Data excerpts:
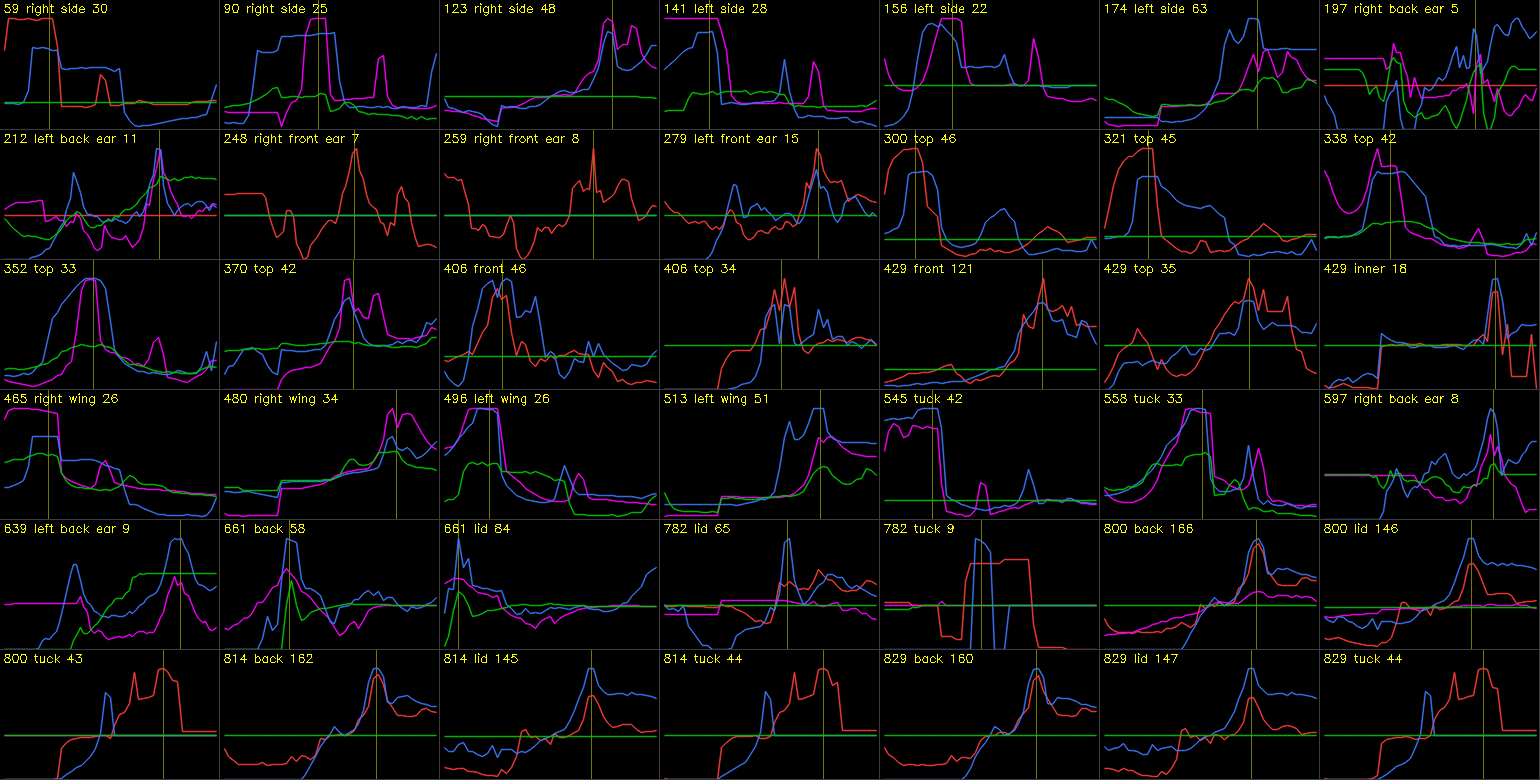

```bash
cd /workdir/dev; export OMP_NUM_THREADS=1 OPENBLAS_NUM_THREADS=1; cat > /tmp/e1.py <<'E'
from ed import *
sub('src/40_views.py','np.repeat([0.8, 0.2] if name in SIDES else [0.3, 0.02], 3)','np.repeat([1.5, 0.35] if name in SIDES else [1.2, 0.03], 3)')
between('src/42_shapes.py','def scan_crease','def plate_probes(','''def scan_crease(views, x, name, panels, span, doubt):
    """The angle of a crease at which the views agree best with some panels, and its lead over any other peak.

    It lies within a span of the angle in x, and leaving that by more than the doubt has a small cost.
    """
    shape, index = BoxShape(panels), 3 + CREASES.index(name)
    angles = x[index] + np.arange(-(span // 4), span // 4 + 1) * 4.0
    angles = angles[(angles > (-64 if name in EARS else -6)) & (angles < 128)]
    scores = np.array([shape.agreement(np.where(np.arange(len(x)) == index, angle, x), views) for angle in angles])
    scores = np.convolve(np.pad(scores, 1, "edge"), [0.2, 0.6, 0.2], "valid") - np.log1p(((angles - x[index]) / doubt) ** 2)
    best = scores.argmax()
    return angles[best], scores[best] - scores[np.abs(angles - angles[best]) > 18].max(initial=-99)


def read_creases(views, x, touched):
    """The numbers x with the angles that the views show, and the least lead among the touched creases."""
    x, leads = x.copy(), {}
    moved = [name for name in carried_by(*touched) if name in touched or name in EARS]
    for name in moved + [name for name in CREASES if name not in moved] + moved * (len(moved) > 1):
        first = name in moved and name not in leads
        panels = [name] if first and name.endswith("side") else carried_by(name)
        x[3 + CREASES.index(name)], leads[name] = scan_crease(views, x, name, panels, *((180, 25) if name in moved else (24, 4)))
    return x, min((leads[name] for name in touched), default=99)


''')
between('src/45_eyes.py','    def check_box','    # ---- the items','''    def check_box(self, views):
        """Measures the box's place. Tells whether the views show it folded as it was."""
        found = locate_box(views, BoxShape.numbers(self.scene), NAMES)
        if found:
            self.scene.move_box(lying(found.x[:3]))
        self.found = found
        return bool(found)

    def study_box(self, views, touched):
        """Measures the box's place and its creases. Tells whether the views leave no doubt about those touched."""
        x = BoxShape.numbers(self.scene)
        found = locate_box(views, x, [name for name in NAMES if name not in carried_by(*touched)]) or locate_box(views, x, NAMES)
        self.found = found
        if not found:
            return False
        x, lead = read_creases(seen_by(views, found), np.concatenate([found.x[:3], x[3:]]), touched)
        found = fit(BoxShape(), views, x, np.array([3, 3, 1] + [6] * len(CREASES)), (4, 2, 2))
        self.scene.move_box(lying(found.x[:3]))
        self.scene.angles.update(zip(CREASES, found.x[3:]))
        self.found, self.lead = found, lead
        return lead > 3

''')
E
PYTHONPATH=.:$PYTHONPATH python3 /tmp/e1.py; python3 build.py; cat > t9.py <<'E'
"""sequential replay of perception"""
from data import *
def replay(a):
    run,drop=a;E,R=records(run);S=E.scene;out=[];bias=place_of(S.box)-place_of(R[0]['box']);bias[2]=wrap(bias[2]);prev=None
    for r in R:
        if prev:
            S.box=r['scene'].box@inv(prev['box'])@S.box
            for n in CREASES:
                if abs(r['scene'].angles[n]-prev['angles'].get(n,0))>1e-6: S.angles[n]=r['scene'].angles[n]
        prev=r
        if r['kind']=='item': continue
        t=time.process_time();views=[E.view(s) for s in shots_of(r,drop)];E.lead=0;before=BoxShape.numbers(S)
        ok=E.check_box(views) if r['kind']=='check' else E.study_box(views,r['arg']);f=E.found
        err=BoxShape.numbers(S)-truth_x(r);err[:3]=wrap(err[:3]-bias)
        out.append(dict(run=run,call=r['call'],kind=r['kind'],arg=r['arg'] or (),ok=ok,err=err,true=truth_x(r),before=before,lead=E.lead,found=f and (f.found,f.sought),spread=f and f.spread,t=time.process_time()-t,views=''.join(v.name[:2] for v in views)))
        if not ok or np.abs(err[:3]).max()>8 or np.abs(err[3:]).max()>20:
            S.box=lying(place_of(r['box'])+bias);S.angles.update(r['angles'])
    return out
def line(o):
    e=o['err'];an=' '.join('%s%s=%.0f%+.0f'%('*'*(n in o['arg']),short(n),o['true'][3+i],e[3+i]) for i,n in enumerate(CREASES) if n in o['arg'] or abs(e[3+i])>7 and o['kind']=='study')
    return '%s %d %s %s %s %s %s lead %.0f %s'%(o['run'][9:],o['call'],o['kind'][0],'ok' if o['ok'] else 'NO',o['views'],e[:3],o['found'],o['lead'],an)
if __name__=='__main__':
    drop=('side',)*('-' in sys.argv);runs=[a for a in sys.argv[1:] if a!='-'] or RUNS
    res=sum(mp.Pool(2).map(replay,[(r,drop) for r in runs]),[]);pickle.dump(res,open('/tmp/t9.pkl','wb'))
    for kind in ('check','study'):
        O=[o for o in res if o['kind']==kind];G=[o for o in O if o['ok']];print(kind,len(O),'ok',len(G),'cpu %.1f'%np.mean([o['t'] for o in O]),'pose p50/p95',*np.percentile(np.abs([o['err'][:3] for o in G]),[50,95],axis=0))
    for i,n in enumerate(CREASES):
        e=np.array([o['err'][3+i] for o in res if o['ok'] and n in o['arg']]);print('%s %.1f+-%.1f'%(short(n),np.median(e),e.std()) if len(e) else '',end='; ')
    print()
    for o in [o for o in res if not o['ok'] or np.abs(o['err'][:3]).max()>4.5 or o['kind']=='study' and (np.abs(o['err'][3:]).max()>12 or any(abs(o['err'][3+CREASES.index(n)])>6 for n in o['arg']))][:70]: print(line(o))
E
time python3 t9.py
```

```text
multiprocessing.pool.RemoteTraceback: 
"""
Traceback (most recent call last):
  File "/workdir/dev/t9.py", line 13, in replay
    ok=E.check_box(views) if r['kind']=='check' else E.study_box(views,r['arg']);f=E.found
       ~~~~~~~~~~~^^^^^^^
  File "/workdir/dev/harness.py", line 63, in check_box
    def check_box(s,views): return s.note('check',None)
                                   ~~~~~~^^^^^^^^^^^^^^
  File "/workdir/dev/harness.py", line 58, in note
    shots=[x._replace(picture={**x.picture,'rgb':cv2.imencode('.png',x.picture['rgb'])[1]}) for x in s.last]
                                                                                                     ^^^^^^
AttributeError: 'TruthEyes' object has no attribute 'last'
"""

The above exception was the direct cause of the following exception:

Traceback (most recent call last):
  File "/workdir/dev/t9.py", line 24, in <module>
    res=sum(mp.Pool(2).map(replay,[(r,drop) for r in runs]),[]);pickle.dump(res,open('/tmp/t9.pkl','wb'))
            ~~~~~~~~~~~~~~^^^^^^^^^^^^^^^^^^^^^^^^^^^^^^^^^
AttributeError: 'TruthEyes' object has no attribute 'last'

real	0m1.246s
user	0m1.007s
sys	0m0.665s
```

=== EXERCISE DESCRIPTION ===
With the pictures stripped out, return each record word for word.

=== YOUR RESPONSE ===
```bash
cd /workdir/dev; export OMP_NUM_THREADS=1 OPENBLAS_NUM_THREADS=1; cat > /tmp/e1.py <<'E'
from ed import *
sub('src/40_views.py','np.repeat([0.8, 0.2] if name in SIDES else [0.3, 0.02], 3)','np.repeat([1.5, 0.35] if name in SIDES else [1.2, 0.03], 3)')
between('src/42_shapes.py','def scan_crease','def plate_probes(','''def scan_crease(views, x, name, panels, span, doubt):
    """The angle of a crease at which the views agree best with some panels, and its lead over any other peak.

    It lies within a span of the angle in x, and leaving that by more than the doubt has a small cost.
    """
    shape, index = BoxShape(panels), 3 + CREASES.index(name)
    angles = x[index] + np.arange(-(span // 4), span // 4 + 1) * 4.0
    angles = angles[(angles > (-64 if name in EARS else -6)) & (angles < 128)]
    scores = np.array([shape.agreement(np.where(np.arange(len(x)) == index, angle, x), views) for angle in angles])
    scores = np.convolve(np.pad(scores, 1, "edge"), [0.2, 0.6, 0.2], "valid") - np.log1p(((angles - x[index]) / doubt) ** 2)
    best = scores.argmax()
    return angles[best], scores[best] - scores[np.abs(angles - angles[best]) > 18].max(initial=-99)


def read_creases(views, x, touched):
    """The numbers x with the angles that the views show, and the least lead among the touched creases."""
    x, leads = x.copy(), {}
    moved = [name for name in carried_by(*touched) if name in touched or name in EARS]
    for name in moved + [name for name in CREASES if name not in moved] + moved * (len(moved) > 1):
        first = name in moved and name not in leads
        panels = [name] if first and name.endswith("side") else carried_by(name)
        x[3 + CREASES.index(name)], leads[name] = scan_crease(views, x, name, panels, *((180, 25) if name in moved else (24, 4)))
    return x, min((leads[name] for name in touched), default=99)


''')
between('src/45_eyes.py','    def check_box','    # ---- the items','''    def check_box(self, views):
        """Measures the box's place. Tells whether the views show it folded as it was."""
        found = locate_box(views, BoxShape.numbers(self.scene), NAMES)
        if found:
            self.scene.move_box(lying(found.x[:3]))
        self.found = found
        return bool(found)

    def study_box(self, views, touched):
        """Measures the box's place and its creases. Tells whether the views leave no doubt about those touched."""
        x = BoxShape.numbers(self.scene)
        found = locate_box(views, x, [name for name in NAMES if name not in carried_by(*touched)]) or locate_box(views, x, NAMES)
        self.found = found
        if not found:
            return False
        x, lead = read_creases(seen_by(views, found), np.concatenate([found.x[:3], x[3:]]), touched)
        found = fit(BoxShape(), views, x, np.array([3, 3, 1] + [6] * len(CREASES)), (4, 2, 2))
        self.scene.move_box(lying(found.x[:3]))
        self.scene.angles.update(zip(CREASES, found.x[3:]))
        self.found, self.lead = found, lead
        return lead > 3

''')
E
PYTHONPATH=.:$PYTHONPATH python3 /tmp/e1.py; python3 build.py; cat > t9.py <<'E'
"""sequential replay of perception"""
from data import *
def replay(a):
    run,drop=a;E,R=records(run);S=E.scene;out=[];bias=place_of(S.box)-place_of(R[0]['box']);bias[2]=wrap(bias[2]);prev=None
    for r in R:
        if prev:
            S.box=r['scene'].box@inv(prev['box'])@S.box
            for n in CREASES:
                if abs(r['scene'].angles[n]-prev['angles'].get(n,0))>1e-6: S.angles[n]=r['scene'].angles[n]
        prev=r
        if r['kind']=='item': continue
        t=time.process_time();views=[E.view(s) for s in shots_of(r,drop)];E.lead=0;before=BoxShape.numbers(S)
        ok=E.check_box(views) if r['kind']=='check' else E.study_box(views,r['arg']);f=E.found
        err=BoxShape.numbers(S)-truth_x(r);err[:3]=wrap(err[:3]-bias)
        out.append(dict(run=run,call=r['call'],kind=r['kind'],arg=r['arg'] or (),ok=ok,err=err,true=truth_x(r),before=before,lead=E.lead,found=f and (f.found,f.sought),spread=f and f.spread,t=time.process_time()-t,views=''.join(v.name[:2] for v in views)))
        if not ok or np.abs(err[:3]).max()>8 or np.abs(err[3:]).max()>20:
            S.box=lying(place_of(r['box'])+bias);S.angles.update(r['angles'])
    return out
def line(o):
    e=o['err'];an=' '.join('%s%s=%.0f%+.0f'%('*'*(n in o['arg']),short(n),o['true'][3+i],e[3+i]) for i,n in enumerate(CREASES) if n in o['arg'] or abs(e[3+i])>7 and o['kind']=='study')
    return '%s %d %s %s %s %s %s lead %.0f %s'%(o['run'][9:],o['call'],o['kind'][0],'ok' if o['ok'] else 'NO',o['views'],e[:3],o['found'],o['lead'],an)
if __name__=='__main__':
    drop=('side',)*('-' in sys.argv);runs=[a for a in sys.argv[1:] if a!='-'] or RUNS
    res=sum(mp.Pool(2).map(replay,[(r,drop) for r in runs]),[]);pickle.dump(res,open('/tmp/t9.pkl','wb'))
    for kind in ('check','study'):
        O=[o for o in res if o['kind']==kind];G=[o for o in O if o['ok']];print(kind,len(O),'ok',len(G),'cpu %.1f'%np.mean([o['t'] for o in O]),'pose p50/p95',*np.percentile(np.abs([o['err'][:3] for o in G]),[50,95],axis=0))
    for i,n in enumerate(CREASES):
        e=np.array([o['err'][3+i] for o in res if o['ok'] and n in o['arg']]);print('%s %.1f+-%.1f'%(short(n),np.median(e),e.std()) if len(e) else '',end='; ')
    print()
    for o in [o for o in res if not o['ok'] or np.abs(o['err'][:3]).max()>4.5 or o['kind']=='study' and (np.abs(o['err'][3:]).max()>12 or any(abs(o['err'][3+CREASES.index(n)])>6 for n in o['arg']))][:70]: print(line(o))
E
time python3 t9.py
```

```text
multiprocessing.pool.RemoteTraceback: 
"""
Traceback (most recent call last):
  File "/workdir/dev/t9.py", line 13, in replay
    ok=E.check_box(views) if r['kind']=='check' else E.study_box(views,r['arg']);f=E.found
       ~~~~~~~~~~~^^^^^^^
  File "/workdir/dev/harness.py", line 63, in check_box
    def check_box(s,views): return s.note('check',None)
                                   ~~~~~~^^^^^^^^^^^^^^
  File "/workdir/dev/harness.py", line 58, in note
    shots=[x._replace(picture={**x.picture,'rgb':cv2.imencode('.png',x.picture['rgb'])[1]}) for x in s.last]
                                                                                                     ^^^^^^
AttributeError: 'TruthEyes' object has no attribute 'last'
"""

The above exception was the direct cause of the following exception:

Traceback (most recent call last):
  File "/workdir/dev/t9.py", line 24, in <module>
    res=sum(mp.Pool(2).map(replay,[(r,drop) for r in runs]),[]);pickle.dump(res,open('/tmp/t9.pkl','wb'))
            ~~~~~~~~~~~~~~^^^^^^^^^^^^^^^^^^^^^^^^^^^^^^^^^
AttributeError: 'TruthEyes' object has no attribute 'last'

real	0m1.246s
user	0m1.007s
sys	0m0.665s
```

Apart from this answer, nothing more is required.